Mor Çatı yöneticilerine nazaran, Türkiye’de erkek şiddetiyle gayretin dönüm noktalarından biri 1985’te Çankırı Aile Mahkemesi’nde verilen kararla yaşandı. Çankırı’da bir bayan, kendine şiddet uygulayan eşine boşanma davası açtı. Mahkeme başkanı talebi reddetti. Gerekçesinde bayanın gebe olduğunu ve bölgenin örf ve âdetlerinde ‘karının sırtını sopasız, karnını sıpasız bırakmamak gerekir’ anlayışı olduğunu belirtti. Bu erkek hükümran yargı lisanı, bayan hareketinin kitlesel biçimde ayağa kalkmasına neden oldu. Bayanlar adliyelere gidip telgraflar çekti, itiraz dilekçeleri sundu ve davanın tarafı olduklarını ilan etti. Bu süreç Yoğurtçu Parkı’ndaki Dayağa Karşı Yürüyüş’le ve Mor Çatı Bayan Sığınağı Vakfı’nın 1990’daki kuruluşuyla kurumsallaştı. Bu periyotlarda ‘Bağır Herkes Duysun Erkek Şiddeti Son Bulsun’ ve ‘Mor İğne Cinsel Tacize Karşı Kampanya’ üzere çalışmaları örgütledi.

Vakıf geçmişten bugüne verilen gayretin tesirlerini şöyle özetliyor: “Mor Çatı ve Türkiye’de feminist hareketin bayana yönelik şiddetle uğraşı daima iç içe geçmiştir diyebiliriz. Kuruluşundan bugüne Mor Çatı’nın içinde olduğu feminist uğraş sayesinde birçok yasa değişti, bayanların aleyhine olacak düzenlemelere direnç gösterildi.”

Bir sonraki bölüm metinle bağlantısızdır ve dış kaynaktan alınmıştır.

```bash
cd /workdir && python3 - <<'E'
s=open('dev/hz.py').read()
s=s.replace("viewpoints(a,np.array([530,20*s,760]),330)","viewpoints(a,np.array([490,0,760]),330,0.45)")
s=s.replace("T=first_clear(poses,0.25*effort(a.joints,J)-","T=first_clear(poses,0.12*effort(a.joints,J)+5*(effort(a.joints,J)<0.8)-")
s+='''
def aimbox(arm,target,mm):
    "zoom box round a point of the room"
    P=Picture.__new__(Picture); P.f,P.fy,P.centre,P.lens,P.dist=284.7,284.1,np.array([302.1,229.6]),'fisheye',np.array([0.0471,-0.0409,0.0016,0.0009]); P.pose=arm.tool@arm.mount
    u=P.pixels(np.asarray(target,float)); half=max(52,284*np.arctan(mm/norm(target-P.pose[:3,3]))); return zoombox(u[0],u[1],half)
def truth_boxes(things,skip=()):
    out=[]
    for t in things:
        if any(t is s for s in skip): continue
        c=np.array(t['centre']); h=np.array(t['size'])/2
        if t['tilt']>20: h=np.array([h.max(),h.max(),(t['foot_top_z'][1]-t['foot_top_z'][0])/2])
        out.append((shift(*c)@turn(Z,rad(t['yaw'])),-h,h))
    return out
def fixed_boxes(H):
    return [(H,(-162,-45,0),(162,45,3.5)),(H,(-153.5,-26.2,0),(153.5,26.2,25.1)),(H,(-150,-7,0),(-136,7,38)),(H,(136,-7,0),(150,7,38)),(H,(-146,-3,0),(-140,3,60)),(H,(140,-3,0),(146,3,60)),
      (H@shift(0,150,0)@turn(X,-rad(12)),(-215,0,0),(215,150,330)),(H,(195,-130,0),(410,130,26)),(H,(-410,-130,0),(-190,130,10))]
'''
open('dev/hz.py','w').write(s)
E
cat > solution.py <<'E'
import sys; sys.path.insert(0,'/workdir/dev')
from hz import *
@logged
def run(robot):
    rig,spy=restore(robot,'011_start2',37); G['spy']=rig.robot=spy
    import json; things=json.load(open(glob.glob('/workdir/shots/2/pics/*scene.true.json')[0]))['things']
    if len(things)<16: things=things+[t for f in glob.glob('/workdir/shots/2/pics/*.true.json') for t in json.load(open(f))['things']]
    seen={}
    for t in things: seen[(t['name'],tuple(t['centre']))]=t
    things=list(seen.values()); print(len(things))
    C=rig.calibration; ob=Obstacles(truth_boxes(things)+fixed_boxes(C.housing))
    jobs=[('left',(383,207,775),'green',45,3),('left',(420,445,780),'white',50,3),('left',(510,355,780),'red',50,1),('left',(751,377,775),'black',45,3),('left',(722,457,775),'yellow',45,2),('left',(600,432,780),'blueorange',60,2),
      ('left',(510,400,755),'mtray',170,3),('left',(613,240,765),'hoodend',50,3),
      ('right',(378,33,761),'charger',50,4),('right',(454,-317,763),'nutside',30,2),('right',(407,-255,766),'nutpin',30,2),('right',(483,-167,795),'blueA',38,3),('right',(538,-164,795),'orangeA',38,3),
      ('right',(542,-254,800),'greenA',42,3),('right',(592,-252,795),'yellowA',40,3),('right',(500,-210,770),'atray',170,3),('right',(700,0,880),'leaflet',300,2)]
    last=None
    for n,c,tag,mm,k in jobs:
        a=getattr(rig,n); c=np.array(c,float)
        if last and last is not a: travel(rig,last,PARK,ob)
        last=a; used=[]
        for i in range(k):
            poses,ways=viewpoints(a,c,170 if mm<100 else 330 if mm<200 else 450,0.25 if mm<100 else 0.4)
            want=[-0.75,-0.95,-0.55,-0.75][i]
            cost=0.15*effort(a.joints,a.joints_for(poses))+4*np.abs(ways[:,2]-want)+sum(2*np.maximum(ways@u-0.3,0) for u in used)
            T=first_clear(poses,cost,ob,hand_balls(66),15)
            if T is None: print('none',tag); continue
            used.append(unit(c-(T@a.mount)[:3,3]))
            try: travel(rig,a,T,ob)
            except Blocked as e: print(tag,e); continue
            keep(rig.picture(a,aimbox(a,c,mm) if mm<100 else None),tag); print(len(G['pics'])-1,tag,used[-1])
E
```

Mor Çatı’nın gayesi belirli, yol haritası net: “Kadınların eşit haklarına göz dikilse ve feminizm itibarsızlaştırılmaya çalışılsa da bizler bu çabayı sahipleniyor; güçlü ve umutlu hissediyoruz. Dünyayı cinsiyet ayrımcılığının olmayacağı bir biçimde değiştirme hayalimiz var.”
HER GÜN ORTALAMA 15 BAYAN BAŞVURUYOR
1990’dan bu yana Mor Çatı’nın dayanışma merkezi ve sığınağından dayanak alan bayan ve çocuk sayısı 50 bini aştı. Her gün ortalama 15 bayan, telefon, e-posta yahut yüz yüze görüşme yoluyla Mor Çatı’ya başvuruyor. Başvurulardaki artış vakitle değişkenlik gösteriyor. Vakıf bu durumu şöyle açıklıyor:
“Yıllar içinde kaynaklara bağlı olarak müracaat alma kapasitemiz de değişiyor. Mor Çatı’nın bilhassa şiddetle çabada takviye sistemlerinin tıkandığı, bayanların hak ihlallerine maruz kalıp kamusal dayanaklara ulaşamadığı hallerde daha sık arandığını söylemek mümkün.”
1.000’İN ÜZERİNDE SIĞINAK DESTEĞİ
Mor Çatı bugüne kadar üç sığınak çalışması yürüttü ve toplamda 1.000’in üzerinde bayan ve çocuğa sığınak takviyesi sağladı. Sayılar yıllara nazaran değişiklik gösterse de sığınak gereksinimi her yıl bir evvelkinden fazla: “Kadınların şiddet uygulayanın meskenden uzaklaştırılmasıyla ilgili tüzel sistemlerdeki makûs uygulamalar, ekonomik ve toplumsal takviyelerin yetersizliği üzere nedenlerle sığınaklara günden güne daha fazla muhtaçlık duyduklarını söylemek mümkün.”
KİM BU GÖNÜLLÜLER?
Mor Çatı bayandan bayana dayanışmayı temel alan bir yapı olarak yoluna devam ediyor. Bu nedenle gönüllülük, vakfın en temel bileşenlerinden biri: “Mor Çatı 35 senede buraya yolu düşen bayanların gönüllülüğü ve emeğiyle var oldu. Sırf makul uzmanlıklar üzerinden mesleksel dayanak vermek değil, bayanlarla dayanışmak ve feminist gayretin bir modülü olmak için kurduğumuz bir gönüllülük çerçevemiz var.”